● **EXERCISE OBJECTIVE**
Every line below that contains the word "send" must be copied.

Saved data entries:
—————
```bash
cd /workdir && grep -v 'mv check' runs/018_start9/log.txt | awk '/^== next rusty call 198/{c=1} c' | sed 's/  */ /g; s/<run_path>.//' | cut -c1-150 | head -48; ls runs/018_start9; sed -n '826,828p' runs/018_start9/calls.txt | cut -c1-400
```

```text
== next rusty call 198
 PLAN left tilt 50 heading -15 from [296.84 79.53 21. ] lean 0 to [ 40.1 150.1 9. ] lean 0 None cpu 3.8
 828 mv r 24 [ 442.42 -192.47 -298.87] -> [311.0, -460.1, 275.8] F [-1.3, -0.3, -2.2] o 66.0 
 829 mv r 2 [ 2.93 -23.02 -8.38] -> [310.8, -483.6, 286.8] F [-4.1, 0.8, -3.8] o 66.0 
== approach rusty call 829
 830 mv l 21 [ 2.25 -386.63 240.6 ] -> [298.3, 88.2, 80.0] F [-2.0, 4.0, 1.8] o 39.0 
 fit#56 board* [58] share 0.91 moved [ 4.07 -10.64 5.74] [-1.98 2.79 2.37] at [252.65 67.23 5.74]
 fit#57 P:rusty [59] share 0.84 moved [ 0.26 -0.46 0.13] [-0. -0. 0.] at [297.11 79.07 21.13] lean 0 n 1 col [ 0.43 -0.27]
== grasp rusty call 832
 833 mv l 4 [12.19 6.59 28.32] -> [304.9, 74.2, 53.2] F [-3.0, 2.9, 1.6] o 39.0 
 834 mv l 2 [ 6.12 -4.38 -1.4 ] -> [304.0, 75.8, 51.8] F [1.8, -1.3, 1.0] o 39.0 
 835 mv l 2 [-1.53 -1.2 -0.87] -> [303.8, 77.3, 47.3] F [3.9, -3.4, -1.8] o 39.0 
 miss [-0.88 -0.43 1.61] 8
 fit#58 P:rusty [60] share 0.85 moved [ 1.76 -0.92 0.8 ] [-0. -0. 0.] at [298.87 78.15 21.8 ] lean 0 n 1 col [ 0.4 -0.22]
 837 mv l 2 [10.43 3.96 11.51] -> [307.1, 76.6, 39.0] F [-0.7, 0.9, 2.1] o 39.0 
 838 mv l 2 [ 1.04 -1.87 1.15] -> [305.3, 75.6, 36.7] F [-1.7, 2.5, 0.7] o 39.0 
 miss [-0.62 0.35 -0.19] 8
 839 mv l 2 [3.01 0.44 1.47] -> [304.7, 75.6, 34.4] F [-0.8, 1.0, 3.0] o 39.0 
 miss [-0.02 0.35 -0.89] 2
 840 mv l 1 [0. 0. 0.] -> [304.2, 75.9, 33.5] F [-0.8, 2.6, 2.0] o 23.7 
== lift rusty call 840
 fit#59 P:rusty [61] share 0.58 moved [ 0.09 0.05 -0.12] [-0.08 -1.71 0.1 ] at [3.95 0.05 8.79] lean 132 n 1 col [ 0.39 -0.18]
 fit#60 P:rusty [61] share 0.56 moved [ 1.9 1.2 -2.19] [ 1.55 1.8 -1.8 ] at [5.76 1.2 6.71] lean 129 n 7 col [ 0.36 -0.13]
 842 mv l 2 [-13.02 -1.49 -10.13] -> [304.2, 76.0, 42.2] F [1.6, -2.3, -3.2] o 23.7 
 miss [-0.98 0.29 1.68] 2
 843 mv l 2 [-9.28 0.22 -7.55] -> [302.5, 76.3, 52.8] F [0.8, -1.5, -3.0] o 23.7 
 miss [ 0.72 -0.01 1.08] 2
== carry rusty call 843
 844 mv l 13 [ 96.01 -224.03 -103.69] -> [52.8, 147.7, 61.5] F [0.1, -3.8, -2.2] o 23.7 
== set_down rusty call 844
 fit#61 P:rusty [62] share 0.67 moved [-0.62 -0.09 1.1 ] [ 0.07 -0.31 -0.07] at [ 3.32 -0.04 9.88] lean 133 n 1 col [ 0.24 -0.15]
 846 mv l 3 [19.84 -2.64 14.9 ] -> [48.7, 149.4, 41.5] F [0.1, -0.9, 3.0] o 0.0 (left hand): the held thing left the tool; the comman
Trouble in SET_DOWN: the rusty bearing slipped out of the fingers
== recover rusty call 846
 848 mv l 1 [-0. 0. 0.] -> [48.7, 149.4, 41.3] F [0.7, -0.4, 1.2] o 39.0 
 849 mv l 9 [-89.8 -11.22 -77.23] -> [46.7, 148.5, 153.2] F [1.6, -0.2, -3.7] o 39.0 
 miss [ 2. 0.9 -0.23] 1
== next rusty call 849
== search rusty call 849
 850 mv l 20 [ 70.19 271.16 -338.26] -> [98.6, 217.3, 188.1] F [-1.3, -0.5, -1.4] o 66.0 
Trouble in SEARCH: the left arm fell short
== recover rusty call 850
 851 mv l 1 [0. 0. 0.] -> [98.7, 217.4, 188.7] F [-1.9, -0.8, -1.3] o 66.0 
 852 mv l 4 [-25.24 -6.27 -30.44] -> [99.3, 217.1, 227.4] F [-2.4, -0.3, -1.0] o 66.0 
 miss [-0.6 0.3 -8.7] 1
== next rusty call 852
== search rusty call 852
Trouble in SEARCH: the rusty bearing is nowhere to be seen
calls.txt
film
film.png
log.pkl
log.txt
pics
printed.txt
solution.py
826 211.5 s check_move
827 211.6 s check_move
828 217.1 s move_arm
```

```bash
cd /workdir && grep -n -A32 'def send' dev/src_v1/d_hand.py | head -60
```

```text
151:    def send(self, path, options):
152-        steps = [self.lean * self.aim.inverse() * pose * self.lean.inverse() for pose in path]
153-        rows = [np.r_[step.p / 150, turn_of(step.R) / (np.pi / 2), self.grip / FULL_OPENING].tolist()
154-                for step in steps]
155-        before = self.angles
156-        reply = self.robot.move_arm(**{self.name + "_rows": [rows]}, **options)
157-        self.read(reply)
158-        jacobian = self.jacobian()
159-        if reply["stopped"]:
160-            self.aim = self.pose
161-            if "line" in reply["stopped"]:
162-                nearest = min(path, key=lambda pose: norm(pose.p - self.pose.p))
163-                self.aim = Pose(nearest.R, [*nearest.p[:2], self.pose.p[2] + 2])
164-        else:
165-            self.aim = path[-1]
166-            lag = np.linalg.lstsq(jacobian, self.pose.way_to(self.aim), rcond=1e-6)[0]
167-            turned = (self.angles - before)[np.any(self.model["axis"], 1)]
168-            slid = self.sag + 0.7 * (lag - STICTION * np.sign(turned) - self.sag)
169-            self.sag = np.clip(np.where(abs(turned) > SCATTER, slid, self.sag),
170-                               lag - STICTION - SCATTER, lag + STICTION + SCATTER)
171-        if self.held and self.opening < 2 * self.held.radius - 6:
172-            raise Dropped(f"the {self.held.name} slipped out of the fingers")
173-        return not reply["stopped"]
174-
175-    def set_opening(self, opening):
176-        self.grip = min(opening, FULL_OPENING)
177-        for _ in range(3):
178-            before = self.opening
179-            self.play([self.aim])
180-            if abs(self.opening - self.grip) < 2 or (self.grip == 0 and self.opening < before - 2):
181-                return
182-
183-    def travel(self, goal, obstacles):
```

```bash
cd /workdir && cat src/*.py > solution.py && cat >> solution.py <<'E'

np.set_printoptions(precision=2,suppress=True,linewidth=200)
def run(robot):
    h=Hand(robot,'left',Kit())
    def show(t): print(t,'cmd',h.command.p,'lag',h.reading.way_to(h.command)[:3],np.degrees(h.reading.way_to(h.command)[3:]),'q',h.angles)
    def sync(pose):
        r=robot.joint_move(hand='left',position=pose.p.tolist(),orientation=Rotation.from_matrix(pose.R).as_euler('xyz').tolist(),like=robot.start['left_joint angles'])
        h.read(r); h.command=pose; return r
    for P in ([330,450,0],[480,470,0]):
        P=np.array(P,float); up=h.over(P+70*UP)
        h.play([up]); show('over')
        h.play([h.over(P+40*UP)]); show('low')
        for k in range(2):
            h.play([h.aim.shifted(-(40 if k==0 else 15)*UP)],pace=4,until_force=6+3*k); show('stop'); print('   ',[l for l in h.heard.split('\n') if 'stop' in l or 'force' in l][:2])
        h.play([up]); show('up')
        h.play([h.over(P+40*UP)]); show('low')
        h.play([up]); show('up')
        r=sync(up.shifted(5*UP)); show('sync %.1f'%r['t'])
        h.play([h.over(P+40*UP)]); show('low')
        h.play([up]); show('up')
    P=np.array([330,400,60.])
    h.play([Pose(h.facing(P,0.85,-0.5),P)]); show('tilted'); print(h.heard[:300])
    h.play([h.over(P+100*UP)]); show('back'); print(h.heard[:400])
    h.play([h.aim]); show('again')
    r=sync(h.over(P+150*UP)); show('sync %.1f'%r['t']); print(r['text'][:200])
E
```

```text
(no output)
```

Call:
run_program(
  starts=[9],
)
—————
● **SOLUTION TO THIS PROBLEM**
cd /workdir && grep -n -A32 'def send' dev/src_v1/d_hand.py | head -60
151:    def send(self, path, options):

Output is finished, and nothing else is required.